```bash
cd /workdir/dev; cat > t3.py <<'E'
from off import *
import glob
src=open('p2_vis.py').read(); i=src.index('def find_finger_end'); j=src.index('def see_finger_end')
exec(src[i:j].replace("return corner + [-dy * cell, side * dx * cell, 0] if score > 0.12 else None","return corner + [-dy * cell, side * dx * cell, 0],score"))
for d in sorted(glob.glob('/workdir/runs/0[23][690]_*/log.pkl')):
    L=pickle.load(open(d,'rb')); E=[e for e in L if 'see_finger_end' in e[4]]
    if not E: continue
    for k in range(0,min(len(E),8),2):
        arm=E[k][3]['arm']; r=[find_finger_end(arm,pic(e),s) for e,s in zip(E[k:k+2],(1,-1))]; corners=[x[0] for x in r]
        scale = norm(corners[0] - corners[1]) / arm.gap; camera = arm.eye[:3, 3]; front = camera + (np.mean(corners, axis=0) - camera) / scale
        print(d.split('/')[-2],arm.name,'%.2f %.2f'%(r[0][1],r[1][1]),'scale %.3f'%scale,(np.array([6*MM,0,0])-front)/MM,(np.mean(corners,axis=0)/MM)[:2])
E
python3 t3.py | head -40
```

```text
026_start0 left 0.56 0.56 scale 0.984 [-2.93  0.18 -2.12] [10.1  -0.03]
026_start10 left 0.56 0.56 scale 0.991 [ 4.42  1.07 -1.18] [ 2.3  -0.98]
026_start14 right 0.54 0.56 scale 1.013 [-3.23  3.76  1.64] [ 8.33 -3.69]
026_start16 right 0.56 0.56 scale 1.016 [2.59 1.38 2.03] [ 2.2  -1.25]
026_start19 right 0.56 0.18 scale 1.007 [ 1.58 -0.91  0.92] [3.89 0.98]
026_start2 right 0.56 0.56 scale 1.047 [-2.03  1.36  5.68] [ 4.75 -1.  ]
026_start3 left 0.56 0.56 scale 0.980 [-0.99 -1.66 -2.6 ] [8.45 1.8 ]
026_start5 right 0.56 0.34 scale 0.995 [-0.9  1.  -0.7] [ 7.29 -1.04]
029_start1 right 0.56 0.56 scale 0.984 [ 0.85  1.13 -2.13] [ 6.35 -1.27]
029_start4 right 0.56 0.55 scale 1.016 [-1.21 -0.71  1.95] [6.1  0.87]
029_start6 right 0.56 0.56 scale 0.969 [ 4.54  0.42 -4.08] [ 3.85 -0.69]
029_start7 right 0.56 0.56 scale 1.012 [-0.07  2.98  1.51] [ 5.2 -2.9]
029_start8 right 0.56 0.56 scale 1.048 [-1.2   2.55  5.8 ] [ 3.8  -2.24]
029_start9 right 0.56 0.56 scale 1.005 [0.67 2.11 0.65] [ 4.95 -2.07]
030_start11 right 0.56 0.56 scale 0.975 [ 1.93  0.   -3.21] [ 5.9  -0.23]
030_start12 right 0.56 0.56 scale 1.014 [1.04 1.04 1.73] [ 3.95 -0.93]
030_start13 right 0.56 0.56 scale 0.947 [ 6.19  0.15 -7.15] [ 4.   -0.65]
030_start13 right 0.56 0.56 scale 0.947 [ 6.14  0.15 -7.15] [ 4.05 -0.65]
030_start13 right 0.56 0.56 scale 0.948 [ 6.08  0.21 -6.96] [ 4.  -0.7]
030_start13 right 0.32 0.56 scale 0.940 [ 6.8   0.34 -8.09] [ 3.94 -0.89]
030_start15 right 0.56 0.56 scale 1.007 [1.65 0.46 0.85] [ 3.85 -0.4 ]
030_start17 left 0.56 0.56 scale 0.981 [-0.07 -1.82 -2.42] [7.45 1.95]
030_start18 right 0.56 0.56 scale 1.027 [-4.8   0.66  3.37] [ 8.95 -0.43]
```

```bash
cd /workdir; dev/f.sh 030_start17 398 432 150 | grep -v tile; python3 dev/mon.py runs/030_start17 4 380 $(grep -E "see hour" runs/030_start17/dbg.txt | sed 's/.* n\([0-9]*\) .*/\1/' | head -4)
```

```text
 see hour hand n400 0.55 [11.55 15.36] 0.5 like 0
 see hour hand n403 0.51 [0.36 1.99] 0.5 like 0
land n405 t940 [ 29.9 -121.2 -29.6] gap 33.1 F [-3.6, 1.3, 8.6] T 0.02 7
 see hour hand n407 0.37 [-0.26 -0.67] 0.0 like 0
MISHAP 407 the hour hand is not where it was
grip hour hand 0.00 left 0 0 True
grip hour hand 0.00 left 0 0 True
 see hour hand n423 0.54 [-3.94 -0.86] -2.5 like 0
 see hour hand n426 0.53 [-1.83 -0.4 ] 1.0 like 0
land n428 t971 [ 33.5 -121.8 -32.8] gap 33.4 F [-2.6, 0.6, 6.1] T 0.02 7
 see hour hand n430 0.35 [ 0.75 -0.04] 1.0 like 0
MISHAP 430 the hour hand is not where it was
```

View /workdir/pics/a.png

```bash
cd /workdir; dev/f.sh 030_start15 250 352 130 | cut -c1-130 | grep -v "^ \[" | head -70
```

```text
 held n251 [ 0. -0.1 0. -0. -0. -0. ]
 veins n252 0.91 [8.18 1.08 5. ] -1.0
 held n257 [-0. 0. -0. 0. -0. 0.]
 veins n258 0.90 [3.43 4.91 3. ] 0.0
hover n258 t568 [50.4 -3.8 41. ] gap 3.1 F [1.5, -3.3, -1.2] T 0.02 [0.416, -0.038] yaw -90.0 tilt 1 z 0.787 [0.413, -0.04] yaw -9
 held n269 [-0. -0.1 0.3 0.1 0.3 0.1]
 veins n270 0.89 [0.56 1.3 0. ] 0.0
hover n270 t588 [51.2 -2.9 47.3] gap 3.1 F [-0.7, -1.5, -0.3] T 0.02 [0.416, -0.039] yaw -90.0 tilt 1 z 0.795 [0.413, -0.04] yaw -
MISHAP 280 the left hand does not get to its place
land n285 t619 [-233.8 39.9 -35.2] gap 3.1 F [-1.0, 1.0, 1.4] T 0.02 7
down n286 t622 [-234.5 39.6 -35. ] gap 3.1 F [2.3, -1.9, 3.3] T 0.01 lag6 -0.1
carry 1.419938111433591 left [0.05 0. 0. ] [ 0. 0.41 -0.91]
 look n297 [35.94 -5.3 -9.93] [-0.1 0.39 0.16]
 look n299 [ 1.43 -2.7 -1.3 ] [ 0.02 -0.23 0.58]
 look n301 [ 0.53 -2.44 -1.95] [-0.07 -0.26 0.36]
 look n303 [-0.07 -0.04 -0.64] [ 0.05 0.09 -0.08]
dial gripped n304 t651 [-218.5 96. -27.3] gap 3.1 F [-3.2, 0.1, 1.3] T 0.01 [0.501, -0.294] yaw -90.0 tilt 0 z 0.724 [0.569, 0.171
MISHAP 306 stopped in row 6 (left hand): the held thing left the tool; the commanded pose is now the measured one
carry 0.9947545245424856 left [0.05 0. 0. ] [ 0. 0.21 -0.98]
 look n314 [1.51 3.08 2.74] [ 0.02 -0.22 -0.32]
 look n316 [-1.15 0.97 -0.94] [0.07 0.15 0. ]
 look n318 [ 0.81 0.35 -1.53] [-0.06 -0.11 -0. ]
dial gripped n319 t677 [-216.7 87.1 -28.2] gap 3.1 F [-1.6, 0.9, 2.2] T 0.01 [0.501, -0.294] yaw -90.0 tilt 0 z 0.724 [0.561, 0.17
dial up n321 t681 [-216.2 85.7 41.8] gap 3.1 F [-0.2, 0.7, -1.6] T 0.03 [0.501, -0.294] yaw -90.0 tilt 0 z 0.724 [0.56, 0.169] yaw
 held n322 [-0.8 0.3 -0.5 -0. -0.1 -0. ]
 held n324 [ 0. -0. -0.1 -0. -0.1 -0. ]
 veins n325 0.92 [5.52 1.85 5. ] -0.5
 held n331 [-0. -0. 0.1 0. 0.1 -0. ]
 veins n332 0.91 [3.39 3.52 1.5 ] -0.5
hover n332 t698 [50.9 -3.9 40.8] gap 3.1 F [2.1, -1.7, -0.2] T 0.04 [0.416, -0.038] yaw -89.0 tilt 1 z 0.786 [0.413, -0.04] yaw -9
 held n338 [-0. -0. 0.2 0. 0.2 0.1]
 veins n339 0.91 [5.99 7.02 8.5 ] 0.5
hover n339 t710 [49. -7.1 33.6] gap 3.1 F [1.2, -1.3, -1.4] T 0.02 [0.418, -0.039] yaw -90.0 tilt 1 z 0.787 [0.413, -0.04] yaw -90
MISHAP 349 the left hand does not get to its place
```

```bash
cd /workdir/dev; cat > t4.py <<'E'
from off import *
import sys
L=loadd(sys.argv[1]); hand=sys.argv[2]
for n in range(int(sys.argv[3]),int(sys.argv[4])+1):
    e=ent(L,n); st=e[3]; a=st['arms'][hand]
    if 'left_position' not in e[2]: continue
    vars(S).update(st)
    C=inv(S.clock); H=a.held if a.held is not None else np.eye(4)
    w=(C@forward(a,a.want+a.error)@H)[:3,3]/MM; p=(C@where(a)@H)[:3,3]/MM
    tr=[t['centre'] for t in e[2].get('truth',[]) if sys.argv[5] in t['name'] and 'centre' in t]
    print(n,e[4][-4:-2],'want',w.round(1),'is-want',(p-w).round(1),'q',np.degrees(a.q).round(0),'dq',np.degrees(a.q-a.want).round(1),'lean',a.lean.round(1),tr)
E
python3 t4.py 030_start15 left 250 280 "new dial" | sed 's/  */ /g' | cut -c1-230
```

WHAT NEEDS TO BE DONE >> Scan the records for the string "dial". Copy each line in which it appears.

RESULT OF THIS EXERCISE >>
dial gripped n304 t651 [-218.5 96. -27.3] gap 3.1 F [-3.2, 0.1, 1.3] T 0.01 [0.501, -0.294] yaw -90.0 tilt 0 z 0.724 [0.569, 0.171
dial gripped n319 t677 [-216.7 87.1 -28.2] gap 3.1 F [-1.6, 0.9, 2.2] T 0.01 [0.501, -0.294] yaw -90.0 tilt 0 z 0.724 [0.561, 0.17
dial up n321 t681 [-216.2 85.7 41.8] gap 3.1 F [-0.2, 0.7, -1.6] T 0.03 [0.501, -0.294] yaw -90.0 tilt 0 z 0.724 [0.56, 0.169] yaw
python3 t4.py 030_start15 left 250 280 "new dial" | sed 's/  */ /g' | cut -c1-230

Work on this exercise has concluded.